In her daily life, Offred has little to do, but she has ample time for reminiscence and reflection on her past and present life. She thinks about her upbringing by her mother, a single parent by choice and a feminist of the 1970s, and her friendship with Moira, a strong individual who has the courage to defy authority. She thinks about her life with Luke and her daughter and wishes she could bring back the freedom she took for granted.

Although the Commander is not supposed to have any personal relationship with his Handmaid, he sends a message to her to arrange a clandestine meeting in his study. In a series of subsequent visits, Offred and the Commander play Scrabble and talk, and the Commander allows her to read books and magazines officially forbidden in Gilead. The Commander wants Offred to like him because he feels misunderstood by his wife, and on several occasions he asks Offred to kiss him.

The Commander’s wife, Serena Joy, dislikes Offred because she feels that Offred is encroaching on her role. In spite of her jealousy, however, Serena Joy wants Offred to have a child, whom she could raise. Because she fears that her husband might be sterile, Serena Joy arranges secret meetings between Offred and Nick, an employee of the household. Offred cooperates in this scheme, in spite of the danger involved in unsanctioned sexual acts, because she needs to have a child to save her own life. As time passes, however, Offred becomes deeply attracted to Nick and their meetings become the central focus of her life.

On their walks, Offred and Ofglen reveal to each other their hatred of the regime. Ofglen is a member of an underground organization working to overthrow the regime. Offred and Ofglen are required to take part in a public ritual called a Salvaging, in which several women are hanged as traitors. On this same occasion, they are expected to participate in a Particicution, in which a rapist is torn limb from limb by Handmaids. Ofglen recognizes the man as a member of the underground and strikes him on the head with her shoe to render him unconscious and spare him more pain. Knowing that she has been observed and is about to be arrested, Ofglen kills herself so that she cannot be forced under torture to confess and name others in the underground.
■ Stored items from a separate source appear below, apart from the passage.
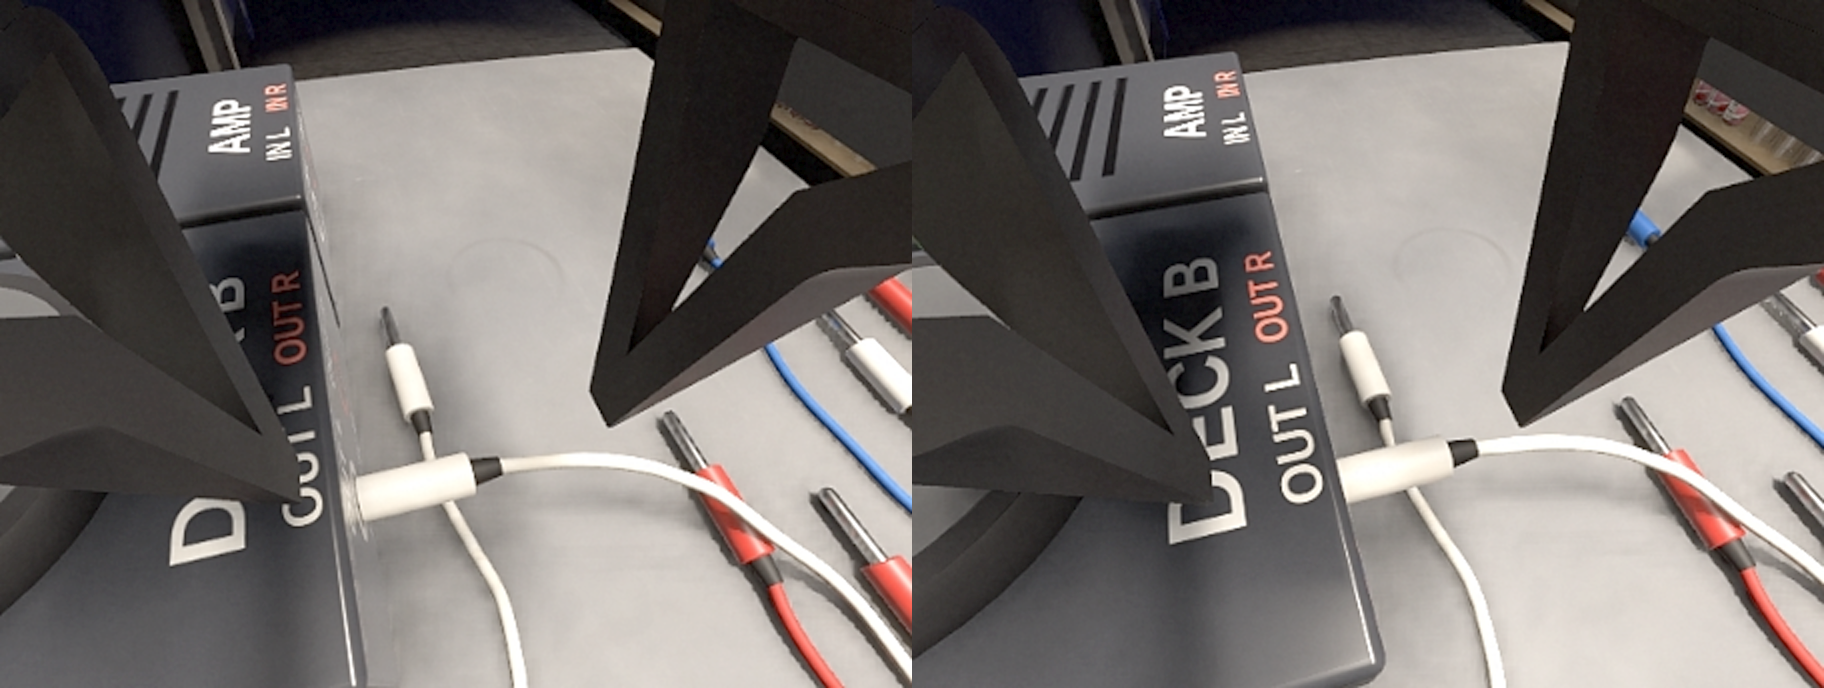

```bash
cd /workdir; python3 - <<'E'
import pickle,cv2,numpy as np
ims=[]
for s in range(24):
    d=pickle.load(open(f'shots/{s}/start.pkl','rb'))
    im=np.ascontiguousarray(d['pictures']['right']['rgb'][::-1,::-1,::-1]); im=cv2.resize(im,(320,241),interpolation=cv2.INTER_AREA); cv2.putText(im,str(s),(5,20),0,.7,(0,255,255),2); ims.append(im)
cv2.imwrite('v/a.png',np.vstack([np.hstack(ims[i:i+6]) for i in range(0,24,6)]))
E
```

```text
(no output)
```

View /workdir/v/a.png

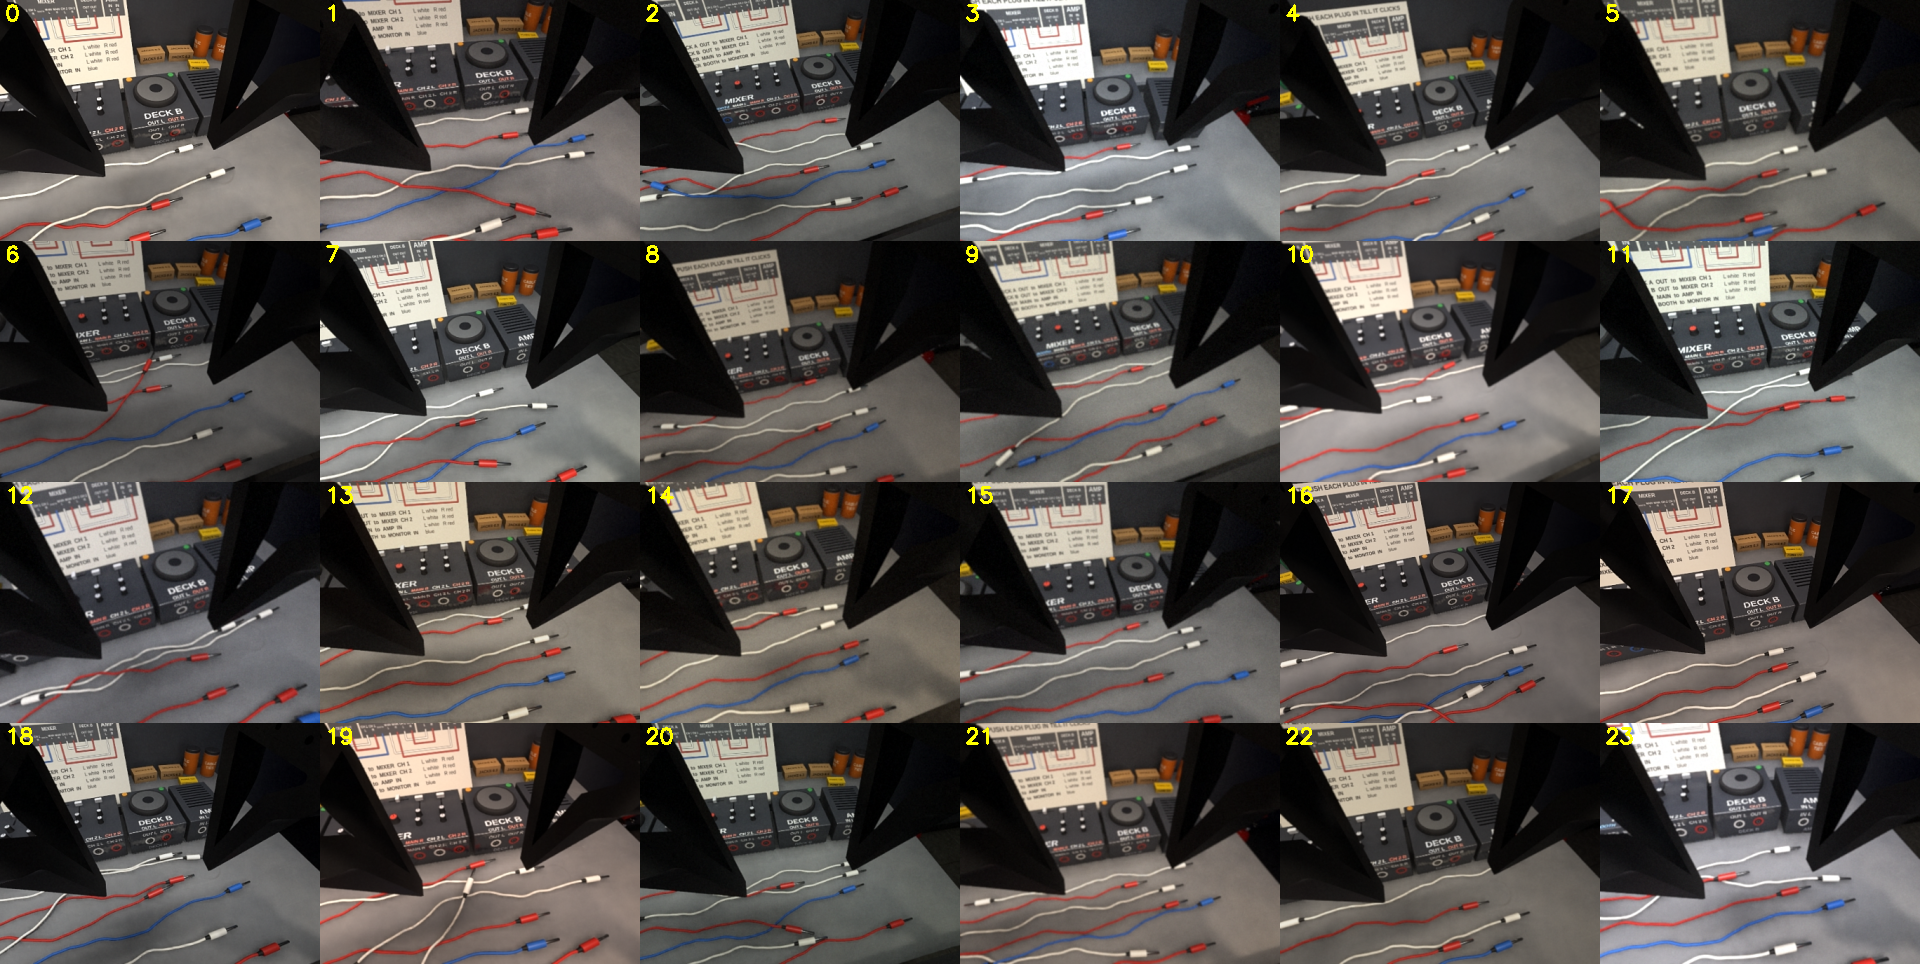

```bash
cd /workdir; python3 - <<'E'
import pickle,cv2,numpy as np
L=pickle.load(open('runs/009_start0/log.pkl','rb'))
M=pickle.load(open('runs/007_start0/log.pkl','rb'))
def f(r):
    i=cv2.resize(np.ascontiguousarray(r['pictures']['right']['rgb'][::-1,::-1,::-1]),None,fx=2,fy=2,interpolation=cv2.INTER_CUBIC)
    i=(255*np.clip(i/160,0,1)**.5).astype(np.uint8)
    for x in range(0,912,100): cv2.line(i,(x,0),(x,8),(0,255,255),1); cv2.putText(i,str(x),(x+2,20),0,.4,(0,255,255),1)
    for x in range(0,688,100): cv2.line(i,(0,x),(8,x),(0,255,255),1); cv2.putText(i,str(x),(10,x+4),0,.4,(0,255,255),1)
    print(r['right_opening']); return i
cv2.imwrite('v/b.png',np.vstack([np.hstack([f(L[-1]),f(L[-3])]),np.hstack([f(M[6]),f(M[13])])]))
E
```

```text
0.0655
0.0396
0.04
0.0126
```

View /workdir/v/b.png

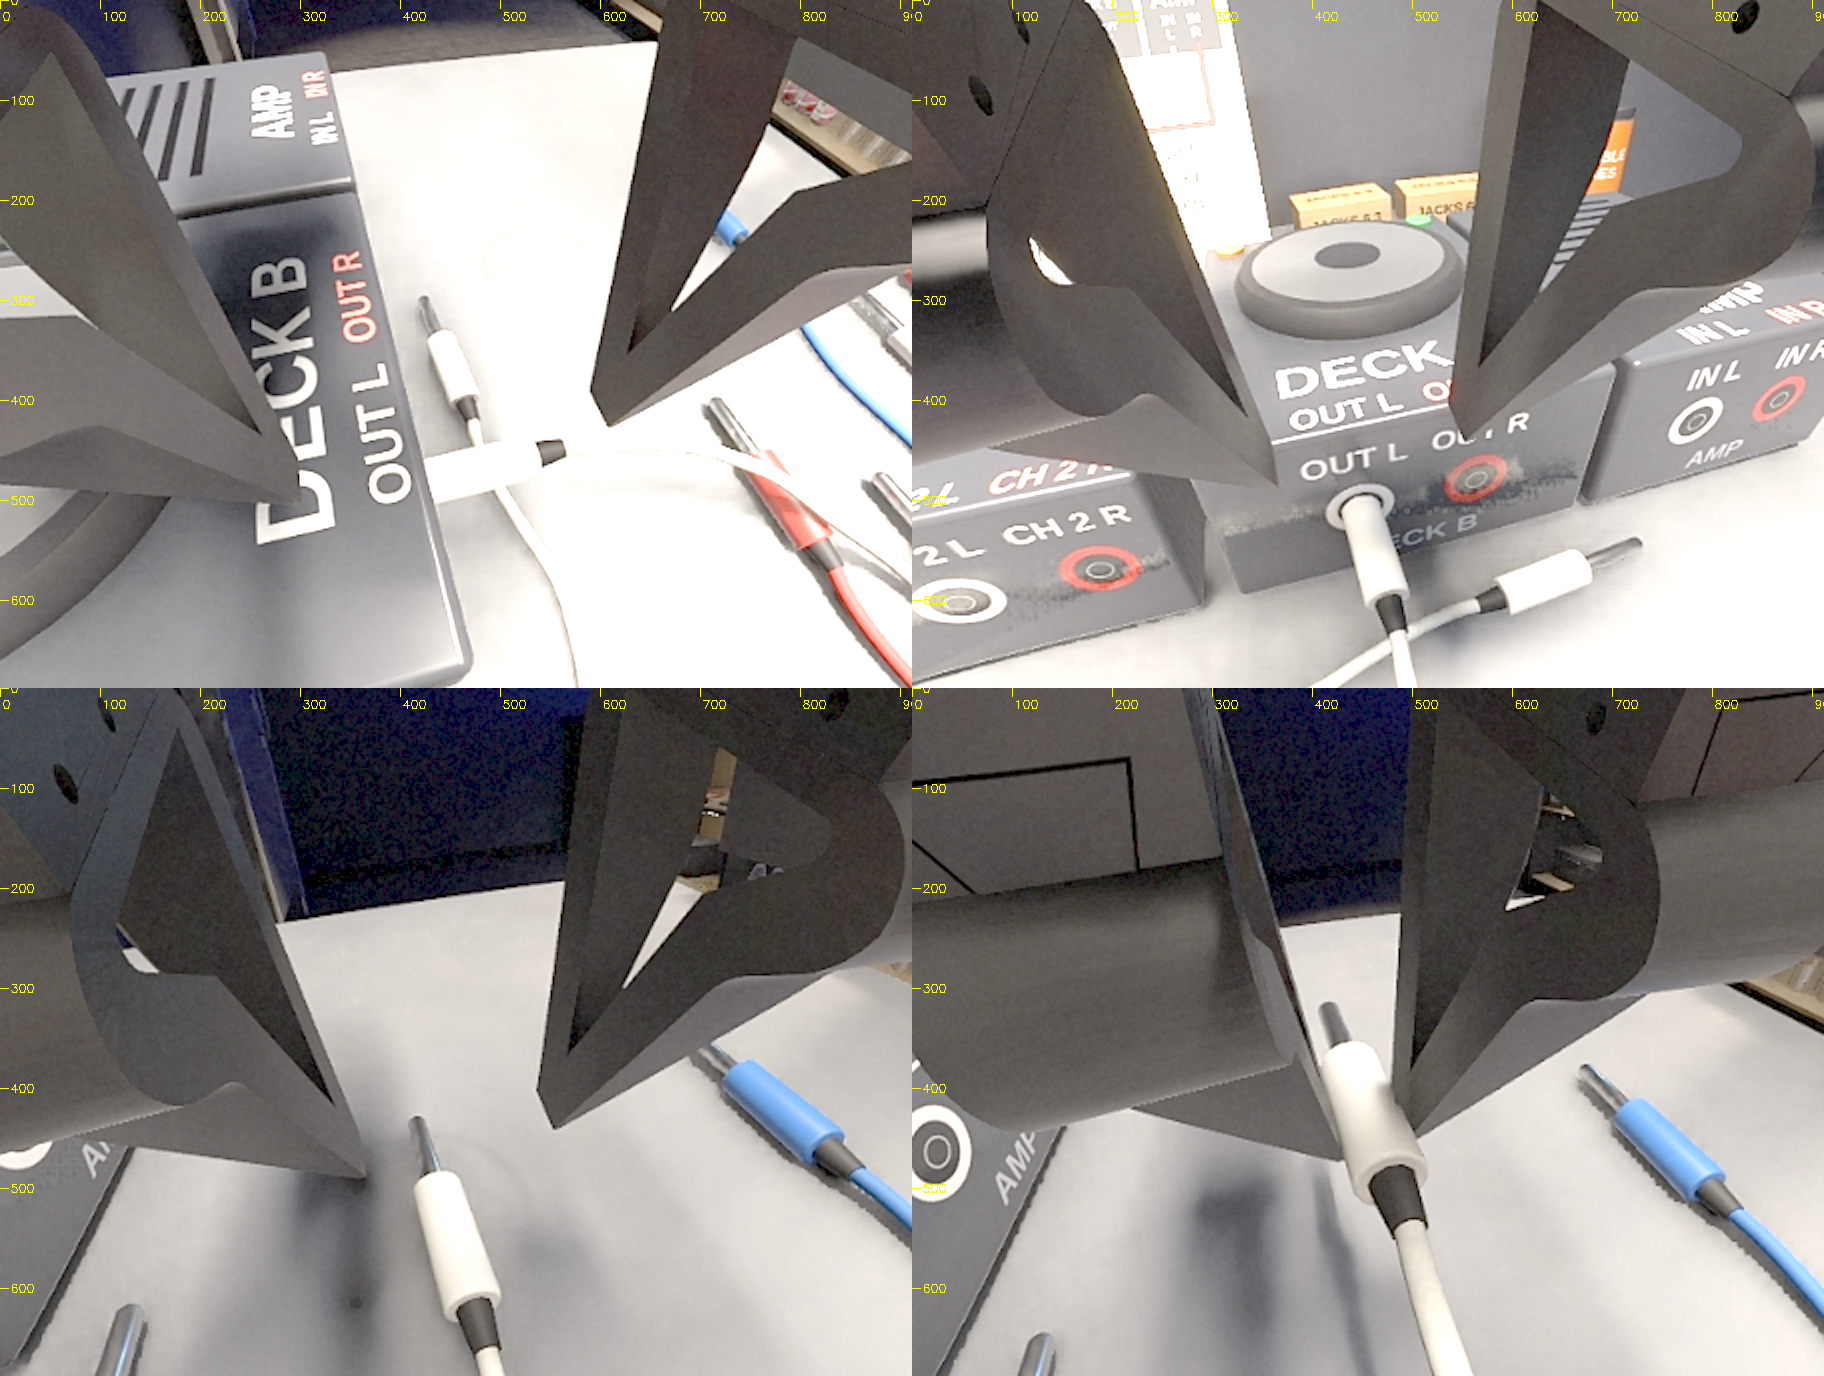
Because of her association with Ofglen, Offred expects to be arrested. However, Nick, acting on behalf of the underground resistance, arranges for a mock arrest, which he tells her will ensure her safety. Unsure of the truth of the matter, she feels she has no choice but to trust Nick. An epilogue set almost two hundred years in the future reveals that tapes are discovered containing the narrative just read. Offred must certainly have made it to freedom, but it is unclear whether she lives her subsequent life in freedom or is recaptured.